Accordingly, there is a need for a load measurement device that is less prone to the various effects of exposure to hostile environments and can take into account effects of bending.

SUMMARY OF THE INVENTION

This invention provides a variable reluctance sensor for measuring the load, or tension, on static devices in an environmentally hostile environment.

A sensor in accordance with the invention uses opposing magnetic cores contained in a support tube. Each of the magnetic cores is attached to opposing ends of the support tube. Thus, as the support tube expands along the tube axis, the ends of the support tube, which are perpendicular to the tube axis, separate. A magnetic circuit is formed having an inductance defined by the size of the gap between the magnetic cores. Accordingly, when the magnetic cores attached to the tube ends separate, the size of the gap between the magnetic cores is increased. Thus, when the inductance is altered, the amount of expansion that has occurred can be determined. Knowing the elastic characteristics of the support tube material, the amount of force applied to the support tube can be calculated. Similarly, contraction of the support tube results in a change in inductance that is indicative of the amount of stress reduction. Alternatively the support tube can have very little stiffness relative to the structure that it is mounted on so that no load passes through the support tube and it merely displaces the same amount as the structure displaces in the region between the attachment points. The combination is tested under known loads to provide the calibration.

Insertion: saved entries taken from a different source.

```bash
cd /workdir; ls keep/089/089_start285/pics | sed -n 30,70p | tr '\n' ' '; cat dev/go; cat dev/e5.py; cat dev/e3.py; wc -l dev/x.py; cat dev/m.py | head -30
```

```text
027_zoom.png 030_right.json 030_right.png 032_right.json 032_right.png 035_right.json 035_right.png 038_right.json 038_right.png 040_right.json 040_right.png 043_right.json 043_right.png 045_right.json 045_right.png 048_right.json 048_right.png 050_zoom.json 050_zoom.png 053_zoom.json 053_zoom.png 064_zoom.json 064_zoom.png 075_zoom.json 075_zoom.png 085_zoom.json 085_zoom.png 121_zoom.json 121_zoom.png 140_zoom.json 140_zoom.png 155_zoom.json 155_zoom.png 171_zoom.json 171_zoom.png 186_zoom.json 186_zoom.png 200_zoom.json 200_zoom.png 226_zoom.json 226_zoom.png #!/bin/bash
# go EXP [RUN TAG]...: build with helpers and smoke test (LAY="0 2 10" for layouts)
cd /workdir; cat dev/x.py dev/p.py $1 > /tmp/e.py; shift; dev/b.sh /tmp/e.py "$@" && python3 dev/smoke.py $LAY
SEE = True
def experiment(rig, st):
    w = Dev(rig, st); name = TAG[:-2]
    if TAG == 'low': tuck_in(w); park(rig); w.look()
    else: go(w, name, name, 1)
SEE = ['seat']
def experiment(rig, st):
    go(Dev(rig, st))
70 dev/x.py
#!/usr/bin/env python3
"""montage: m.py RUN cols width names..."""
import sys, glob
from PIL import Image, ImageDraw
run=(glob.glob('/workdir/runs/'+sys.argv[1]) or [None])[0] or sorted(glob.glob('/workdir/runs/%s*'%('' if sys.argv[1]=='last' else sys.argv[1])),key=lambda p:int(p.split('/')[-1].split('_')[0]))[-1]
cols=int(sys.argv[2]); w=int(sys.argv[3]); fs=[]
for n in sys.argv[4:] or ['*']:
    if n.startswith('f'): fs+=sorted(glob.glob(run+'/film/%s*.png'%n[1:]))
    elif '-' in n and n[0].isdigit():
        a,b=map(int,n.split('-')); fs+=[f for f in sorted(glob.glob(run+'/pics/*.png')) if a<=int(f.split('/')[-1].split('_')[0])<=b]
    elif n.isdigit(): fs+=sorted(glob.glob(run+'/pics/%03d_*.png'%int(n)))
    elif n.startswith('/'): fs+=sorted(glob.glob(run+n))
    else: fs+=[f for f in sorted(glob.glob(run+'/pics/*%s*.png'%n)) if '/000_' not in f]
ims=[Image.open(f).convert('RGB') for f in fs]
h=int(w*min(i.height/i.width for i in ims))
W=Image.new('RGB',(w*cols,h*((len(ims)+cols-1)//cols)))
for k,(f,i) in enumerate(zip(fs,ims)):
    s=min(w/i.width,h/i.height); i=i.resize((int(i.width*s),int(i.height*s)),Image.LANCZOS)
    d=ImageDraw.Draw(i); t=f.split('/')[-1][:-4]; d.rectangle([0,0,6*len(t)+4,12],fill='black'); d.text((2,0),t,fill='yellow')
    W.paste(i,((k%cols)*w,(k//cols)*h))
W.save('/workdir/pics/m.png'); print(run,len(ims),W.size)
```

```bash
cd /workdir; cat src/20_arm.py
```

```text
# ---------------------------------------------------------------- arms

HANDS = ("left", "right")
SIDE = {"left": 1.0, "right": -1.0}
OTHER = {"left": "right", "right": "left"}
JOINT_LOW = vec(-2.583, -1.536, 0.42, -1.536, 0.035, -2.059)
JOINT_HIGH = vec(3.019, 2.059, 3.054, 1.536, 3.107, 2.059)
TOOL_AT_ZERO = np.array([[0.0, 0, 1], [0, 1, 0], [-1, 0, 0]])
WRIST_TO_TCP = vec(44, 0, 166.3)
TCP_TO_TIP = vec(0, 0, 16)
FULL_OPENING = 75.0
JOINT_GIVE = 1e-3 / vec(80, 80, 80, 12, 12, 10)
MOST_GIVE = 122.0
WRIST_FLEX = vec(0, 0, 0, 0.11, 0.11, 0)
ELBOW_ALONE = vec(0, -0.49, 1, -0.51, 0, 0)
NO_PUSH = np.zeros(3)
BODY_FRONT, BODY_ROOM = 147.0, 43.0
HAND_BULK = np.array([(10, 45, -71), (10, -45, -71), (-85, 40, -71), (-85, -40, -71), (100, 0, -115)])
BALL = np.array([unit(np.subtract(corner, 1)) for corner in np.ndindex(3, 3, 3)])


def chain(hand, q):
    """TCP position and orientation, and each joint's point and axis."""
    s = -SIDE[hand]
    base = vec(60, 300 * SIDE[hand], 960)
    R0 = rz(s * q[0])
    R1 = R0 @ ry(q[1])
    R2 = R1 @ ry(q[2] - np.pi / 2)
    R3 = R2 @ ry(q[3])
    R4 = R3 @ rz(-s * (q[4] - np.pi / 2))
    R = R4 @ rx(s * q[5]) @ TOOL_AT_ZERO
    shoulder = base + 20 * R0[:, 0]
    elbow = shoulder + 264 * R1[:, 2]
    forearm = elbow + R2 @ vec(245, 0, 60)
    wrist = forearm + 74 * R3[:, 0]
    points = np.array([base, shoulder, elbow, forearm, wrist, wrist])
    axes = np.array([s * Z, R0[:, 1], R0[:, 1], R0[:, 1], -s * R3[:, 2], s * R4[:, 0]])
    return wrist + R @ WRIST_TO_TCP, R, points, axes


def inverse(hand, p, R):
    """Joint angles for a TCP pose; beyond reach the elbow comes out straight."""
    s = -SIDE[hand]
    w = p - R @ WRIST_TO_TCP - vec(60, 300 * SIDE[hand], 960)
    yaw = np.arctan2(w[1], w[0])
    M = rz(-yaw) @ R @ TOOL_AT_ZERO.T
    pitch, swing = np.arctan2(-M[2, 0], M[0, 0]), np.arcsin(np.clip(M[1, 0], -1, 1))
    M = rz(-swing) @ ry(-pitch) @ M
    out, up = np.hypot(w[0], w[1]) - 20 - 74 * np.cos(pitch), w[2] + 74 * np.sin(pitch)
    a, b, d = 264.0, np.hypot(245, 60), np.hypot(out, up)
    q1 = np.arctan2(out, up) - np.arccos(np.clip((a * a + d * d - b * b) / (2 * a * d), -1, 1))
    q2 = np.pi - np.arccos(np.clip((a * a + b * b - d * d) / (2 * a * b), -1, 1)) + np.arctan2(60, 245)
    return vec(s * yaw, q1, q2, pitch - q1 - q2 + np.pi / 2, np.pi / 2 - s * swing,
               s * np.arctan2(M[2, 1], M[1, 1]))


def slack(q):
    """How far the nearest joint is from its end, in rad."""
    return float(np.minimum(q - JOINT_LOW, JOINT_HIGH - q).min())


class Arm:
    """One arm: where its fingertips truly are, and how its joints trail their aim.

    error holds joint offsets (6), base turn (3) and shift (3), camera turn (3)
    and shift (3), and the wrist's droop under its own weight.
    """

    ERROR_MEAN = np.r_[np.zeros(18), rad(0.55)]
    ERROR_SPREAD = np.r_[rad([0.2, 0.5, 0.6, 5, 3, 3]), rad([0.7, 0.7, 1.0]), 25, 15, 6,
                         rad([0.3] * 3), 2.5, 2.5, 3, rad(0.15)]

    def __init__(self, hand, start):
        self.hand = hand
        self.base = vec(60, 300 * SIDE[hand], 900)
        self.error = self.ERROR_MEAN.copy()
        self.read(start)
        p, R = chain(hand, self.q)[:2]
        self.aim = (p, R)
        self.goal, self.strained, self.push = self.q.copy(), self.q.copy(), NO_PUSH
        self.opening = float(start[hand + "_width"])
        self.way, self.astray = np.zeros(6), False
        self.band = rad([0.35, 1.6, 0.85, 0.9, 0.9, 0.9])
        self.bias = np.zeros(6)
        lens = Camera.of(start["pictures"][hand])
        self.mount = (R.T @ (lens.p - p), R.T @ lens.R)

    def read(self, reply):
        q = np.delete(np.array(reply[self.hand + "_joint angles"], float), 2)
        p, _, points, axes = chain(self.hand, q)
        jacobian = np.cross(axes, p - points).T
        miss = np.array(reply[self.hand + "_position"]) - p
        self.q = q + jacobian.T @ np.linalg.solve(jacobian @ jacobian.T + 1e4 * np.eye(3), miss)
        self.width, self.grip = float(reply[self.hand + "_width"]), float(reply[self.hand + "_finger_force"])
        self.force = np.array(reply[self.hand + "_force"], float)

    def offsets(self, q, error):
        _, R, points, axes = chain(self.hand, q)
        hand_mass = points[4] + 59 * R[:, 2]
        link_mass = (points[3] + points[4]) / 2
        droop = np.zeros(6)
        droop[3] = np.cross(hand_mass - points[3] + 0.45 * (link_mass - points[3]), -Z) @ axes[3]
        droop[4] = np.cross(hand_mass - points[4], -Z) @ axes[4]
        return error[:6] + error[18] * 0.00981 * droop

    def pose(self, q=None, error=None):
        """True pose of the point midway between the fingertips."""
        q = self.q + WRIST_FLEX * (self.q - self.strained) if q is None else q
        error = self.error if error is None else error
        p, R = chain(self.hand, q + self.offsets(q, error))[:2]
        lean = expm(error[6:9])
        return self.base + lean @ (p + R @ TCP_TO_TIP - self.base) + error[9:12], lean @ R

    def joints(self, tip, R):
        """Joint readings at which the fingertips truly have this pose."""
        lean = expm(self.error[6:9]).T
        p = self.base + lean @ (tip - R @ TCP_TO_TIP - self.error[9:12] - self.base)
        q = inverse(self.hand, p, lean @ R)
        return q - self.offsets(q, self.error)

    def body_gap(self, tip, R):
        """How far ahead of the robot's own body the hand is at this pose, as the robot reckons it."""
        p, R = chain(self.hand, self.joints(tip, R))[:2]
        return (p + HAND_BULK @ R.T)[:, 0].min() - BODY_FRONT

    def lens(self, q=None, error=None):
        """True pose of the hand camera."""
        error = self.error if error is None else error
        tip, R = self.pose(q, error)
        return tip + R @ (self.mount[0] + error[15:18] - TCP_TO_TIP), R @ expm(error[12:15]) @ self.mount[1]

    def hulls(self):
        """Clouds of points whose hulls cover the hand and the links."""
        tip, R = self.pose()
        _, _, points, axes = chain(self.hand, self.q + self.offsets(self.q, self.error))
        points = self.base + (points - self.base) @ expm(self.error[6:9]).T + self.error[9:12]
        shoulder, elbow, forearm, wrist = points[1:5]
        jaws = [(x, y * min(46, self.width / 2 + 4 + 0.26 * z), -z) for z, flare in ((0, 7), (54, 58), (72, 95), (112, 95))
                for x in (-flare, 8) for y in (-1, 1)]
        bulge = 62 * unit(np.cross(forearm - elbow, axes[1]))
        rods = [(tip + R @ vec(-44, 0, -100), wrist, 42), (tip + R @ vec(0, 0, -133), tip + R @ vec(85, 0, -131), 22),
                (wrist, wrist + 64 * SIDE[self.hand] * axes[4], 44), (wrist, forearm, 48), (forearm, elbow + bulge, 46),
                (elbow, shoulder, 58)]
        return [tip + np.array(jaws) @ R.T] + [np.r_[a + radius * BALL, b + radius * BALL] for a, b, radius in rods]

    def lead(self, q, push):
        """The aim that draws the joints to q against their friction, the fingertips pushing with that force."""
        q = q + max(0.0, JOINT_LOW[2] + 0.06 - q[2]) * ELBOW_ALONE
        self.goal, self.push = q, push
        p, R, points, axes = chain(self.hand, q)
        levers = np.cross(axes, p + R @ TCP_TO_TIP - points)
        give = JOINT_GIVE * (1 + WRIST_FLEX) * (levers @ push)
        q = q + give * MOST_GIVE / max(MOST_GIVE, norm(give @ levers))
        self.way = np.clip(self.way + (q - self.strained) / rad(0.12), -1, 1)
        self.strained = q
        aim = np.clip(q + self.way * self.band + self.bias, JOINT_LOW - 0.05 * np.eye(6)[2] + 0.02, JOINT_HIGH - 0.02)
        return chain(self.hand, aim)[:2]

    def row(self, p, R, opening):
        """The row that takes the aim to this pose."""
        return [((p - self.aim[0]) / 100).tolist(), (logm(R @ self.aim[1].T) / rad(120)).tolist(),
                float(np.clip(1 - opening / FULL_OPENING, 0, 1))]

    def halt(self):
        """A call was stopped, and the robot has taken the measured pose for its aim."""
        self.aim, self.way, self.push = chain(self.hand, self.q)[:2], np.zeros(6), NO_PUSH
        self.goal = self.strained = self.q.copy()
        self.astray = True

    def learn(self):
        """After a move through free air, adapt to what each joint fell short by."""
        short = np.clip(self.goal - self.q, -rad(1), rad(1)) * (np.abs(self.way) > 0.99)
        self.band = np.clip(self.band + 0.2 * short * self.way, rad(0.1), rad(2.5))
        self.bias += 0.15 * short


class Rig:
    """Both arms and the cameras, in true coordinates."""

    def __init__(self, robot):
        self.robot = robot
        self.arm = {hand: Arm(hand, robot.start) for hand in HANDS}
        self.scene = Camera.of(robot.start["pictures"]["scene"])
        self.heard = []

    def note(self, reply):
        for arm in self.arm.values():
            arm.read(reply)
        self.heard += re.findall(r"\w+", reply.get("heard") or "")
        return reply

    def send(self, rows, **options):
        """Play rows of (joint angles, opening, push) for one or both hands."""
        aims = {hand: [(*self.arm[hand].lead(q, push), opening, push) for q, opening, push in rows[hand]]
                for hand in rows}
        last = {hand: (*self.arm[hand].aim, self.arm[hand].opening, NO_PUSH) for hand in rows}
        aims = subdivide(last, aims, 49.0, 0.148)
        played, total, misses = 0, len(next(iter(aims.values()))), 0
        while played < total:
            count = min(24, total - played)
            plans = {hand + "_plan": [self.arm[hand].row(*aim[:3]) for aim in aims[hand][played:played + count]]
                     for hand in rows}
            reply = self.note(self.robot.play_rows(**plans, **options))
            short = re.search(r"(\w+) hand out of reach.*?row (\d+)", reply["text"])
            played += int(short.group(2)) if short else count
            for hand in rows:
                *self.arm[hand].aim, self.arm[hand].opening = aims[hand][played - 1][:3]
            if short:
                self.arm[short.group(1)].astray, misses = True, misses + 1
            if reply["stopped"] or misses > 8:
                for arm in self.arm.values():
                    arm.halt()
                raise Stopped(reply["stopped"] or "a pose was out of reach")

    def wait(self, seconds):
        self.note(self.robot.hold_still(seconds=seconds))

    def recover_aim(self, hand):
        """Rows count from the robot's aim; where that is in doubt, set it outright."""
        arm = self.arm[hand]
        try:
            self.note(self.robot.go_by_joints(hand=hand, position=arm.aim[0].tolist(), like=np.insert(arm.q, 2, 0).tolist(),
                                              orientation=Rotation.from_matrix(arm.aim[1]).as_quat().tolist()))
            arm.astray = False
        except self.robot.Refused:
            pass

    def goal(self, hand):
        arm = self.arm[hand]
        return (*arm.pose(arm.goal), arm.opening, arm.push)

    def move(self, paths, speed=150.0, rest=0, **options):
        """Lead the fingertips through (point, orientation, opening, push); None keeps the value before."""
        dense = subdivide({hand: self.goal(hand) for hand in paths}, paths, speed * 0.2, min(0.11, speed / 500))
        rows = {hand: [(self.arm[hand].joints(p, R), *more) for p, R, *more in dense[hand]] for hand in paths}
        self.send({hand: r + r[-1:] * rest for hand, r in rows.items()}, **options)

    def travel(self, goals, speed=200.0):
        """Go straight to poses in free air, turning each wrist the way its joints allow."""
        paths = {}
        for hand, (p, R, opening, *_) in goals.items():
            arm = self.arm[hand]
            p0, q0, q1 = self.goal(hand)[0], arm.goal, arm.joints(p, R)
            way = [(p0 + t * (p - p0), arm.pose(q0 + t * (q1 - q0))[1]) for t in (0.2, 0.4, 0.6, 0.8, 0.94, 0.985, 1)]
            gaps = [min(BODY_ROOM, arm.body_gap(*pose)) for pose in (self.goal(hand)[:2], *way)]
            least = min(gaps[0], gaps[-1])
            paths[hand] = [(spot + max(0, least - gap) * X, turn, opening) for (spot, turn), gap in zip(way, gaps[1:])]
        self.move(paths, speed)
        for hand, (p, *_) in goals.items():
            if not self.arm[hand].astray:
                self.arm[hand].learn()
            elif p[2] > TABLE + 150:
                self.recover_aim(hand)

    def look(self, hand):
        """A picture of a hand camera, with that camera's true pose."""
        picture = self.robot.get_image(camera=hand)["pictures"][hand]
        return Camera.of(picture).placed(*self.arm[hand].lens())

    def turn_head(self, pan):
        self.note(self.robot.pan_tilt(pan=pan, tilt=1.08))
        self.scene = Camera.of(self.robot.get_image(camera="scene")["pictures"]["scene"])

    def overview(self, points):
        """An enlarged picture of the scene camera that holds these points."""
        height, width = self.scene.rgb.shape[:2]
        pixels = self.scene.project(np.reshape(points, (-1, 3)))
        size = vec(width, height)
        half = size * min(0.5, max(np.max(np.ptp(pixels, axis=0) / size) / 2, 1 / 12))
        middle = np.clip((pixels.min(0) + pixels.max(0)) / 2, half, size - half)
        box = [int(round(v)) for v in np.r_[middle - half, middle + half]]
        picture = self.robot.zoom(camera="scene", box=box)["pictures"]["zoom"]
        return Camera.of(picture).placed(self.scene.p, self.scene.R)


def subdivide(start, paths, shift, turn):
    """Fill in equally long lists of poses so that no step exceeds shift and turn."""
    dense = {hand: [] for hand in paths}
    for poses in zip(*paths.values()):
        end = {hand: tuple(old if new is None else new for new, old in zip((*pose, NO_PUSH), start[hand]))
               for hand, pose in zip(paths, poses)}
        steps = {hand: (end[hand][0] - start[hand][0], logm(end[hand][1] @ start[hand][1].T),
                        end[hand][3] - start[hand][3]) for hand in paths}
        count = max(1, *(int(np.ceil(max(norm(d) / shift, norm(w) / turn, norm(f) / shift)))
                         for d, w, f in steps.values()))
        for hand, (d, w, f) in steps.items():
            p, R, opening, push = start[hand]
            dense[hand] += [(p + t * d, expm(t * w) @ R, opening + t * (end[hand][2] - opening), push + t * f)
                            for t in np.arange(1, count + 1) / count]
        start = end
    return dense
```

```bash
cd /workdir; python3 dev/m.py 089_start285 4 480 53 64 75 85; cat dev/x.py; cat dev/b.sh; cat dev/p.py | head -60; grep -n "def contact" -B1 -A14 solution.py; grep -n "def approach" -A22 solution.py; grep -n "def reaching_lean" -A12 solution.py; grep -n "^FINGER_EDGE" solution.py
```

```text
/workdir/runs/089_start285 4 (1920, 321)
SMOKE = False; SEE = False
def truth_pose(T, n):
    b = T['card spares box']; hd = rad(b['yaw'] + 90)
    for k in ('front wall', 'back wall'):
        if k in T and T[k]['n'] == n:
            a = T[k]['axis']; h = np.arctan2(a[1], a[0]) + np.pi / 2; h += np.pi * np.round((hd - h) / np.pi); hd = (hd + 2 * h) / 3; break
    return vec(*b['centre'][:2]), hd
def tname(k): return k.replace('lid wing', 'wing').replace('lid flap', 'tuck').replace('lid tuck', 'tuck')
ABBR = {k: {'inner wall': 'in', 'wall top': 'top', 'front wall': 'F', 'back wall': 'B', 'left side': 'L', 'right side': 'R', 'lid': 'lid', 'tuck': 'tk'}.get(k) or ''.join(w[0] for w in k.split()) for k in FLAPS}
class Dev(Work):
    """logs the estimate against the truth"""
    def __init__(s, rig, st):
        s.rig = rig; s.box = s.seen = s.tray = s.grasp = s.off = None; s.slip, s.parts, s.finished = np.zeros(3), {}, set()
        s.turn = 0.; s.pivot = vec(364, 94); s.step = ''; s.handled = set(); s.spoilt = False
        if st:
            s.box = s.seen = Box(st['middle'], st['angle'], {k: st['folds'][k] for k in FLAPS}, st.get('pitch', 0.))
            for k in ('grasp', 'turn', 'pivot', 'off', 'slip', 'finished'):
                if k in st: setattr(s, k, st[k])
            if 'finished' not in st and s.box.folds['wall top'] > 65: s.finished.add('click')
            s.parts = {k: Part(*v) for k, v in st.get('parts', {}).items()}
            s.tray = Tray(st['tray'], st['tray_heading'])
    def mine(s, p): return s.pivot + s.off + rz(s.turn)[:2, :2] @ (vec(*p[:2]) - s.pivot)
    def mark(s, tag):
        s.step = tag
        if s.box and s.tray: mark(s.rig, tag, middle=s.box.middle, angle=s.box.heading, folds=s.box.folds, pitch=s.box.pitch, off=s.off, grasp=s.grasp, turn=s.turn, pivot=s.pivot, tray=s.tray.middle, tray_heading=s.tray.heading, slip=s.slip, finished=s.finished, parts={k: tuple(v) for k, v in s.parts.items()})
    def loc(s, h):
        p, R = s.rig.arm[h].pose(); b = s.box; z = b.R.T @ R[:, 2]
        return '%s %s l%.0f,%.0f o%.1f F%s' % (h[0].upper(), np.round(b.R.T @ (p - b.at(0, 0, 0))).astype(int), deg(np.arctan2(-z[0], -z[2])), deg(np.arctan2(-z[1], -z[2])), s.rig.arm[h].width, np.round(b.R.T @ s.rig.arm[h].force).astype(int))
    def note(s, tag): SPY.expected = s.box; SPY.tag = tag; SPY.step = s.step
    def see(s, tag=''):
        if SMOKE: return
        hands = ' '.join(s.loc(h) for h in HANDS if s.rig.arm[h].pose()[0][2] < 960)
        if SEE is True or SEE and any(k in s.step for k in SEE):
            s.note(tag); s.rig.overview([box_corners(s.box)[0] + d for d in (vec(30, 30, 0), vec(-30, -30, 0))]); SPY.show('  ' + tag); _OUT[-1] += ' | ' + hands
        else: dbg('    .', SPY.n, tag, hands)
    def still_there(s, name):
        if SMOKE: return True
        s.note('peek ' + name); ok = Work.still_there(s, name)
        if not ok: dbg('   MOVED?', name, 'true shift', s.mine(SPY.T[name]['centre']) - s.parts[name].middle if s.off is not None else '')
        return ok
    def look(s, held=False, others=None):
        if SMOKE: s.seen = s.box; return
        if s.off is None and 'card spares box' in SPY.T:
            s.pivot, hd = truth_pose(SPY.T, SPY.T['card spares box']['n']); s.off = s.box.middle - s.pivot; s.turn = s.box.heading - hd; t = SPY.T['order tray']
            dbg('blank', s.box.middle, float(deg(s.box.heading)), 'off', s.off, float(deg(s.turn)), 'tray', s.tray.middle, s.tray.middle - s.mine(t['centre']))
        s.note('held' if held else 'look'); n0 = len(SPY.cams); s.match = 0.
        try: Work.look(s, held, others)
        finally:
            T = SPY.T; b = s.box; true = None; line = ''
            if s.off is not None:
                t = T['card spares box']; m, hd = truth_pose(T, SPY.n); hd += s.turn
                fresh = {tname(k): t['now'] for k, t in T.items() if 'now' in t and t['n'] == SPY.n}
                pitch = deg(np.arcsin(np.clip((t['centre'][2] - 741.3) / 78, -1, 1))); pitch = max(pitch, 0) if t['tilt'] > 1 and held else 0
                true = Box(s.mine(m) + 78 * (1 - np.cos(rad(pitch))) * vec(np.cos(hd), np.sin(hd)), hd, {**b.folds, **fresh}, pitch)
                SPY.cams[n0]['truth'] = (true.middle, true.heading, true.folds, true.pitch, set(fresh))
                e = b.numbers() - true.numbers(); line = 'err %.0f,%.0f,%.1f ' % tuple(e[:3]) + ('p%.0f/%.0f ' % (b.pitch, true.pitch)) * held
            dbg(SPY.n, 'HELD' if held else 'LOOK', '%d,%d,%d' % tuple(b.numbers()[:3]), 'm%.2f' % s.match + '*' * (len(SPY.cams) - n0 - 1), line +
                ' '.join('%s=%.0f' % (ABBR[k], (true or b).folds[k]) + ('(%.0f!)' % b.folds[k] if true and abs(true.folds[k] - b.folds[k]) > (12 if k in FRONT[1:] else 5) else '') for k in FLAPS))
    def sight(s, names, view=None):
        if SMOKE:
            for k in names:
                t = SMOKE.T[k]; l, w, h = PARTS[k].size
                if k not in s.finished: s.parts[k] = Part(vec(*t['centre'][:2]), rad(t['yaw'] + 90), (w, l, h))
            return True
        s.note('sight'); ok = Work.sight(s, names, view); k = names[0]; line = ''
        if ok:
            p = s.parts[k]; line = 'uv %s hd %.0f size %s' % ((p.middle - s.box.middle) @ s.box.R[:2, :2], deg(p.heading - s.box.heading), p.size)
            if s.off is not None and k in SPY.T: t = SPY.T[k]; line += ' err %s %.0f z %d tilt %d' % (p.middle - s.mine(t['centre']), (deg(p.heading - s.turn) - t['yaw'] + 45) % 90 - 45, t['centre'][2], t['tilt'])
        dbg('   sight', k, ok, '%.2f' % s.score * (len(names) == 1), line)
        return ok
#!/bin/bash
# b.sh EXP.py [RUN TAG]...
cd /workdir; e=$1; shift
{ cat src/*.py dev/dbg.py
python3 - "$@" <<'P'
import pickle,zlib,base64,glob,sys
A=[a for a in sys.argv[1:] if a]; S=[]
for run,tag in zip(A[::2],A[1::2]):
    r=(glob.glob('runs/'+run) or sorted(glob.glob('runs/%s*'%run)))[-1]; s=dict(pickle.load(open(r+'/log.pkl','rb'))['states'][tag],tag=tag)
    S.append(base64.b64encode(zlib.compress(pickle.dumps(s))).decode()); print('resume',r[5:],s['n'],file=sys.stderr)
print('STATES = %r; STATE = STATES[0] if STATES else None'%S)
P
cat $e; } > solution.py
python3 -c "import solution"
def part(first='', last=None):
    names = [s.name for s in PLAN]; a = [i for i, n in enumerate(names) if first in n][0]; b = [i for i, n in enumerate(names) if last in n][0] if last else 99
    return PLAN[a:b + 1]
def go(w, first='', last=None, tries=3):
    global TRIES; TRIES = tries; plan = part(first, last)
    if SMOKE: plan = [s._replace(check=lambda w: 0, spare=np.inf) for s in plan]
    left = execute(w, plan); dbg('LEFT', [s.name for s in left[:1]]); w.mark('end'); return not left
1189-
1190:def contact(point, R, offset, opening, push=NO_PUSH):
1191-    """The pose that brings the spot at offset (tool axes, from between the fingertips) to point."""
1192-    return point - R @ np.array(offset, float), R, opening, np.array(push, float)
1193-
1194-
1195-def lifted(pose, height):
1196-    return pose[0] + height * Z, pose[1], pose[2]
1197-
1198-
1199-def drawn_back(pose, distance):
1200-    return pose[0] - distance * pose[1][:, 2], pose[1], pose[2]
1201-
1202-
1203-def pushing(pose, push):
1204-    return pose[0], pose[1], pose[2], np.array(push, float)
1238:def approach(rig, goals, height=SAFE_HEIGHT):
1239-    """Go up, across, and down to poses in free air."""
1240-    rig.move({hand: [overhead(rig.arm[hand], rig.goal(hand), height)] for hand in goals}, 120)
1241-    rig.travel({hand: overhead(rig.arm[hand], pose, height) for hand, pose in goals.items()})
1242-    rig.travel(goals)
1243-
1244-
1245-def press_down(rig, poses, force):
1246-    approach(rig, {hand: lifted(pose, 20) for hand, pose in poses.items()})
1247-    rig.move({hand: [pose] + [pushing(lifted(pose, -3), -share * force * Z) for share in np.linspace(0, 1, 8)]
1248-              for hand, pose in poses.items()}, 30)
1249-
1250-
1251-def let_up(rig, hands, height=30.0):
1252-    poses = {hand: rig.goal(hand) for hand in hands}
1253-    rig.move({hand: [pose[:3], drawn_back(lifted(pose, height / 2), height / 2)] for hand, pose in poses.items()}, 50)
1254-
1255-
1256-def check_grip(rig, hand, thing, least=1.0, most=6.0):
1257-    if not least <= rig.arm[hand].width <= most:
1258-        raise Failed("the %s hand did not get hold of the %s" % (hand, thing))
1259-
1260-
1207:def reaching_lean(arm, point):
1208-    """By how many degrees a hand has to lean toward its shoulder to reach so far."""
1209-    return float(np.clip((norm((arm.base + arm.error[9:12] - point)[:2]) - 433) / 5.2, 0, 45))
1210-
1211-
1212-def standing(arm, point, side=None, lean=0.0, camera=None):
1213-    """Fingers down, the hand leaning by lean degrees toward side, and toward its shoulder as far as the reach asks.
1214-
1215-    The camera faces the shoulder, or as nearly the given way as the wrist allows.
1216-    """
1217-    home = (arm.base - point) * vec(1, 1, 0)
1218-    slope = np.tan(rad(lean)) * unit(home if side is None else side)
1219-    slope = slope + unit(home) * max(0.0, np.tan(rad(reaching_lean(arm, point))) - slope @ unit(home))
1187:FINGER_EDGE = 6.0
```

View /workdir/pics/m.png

Preferably, one of the magnetic cores is generally C-shaped, and attached to an end plate by way of a bracket. The end plate may be one of the tube ends, or another plate that is in turn attached to the support tube. The C-shape is preferred for one of the magnetic cores so that the windings can be placed at the ends of the C-shaped gaps. The other magnetic core is preferably I-shaped, and is attached to a second end plate by way of a second bracket. The second end plate, like the first end plate, may be the other tube end, or another plate that is in turn attached to the support tube. Thus, a cavity within the support tube containing the sensor is formed. Preferably, the cavity containing the sensor is sealed in a manner to prevent water or other damaging agents from entering the cavity and damaging the sensor or its wiring. The cavity can also be filled with a low durometer elastomeric potting material, silicon oil, or any other suitable material for protection of the components from environmental agents such as water. The choice of the elastomeric potting material can be selected according to the anticipated environmental exposure of the sensor. For example, a low out-gassing material may be appropriate if the sensor is used at high altitude or space while a low compression material may be better if the sensor is used below sea level, such as underwater or underground.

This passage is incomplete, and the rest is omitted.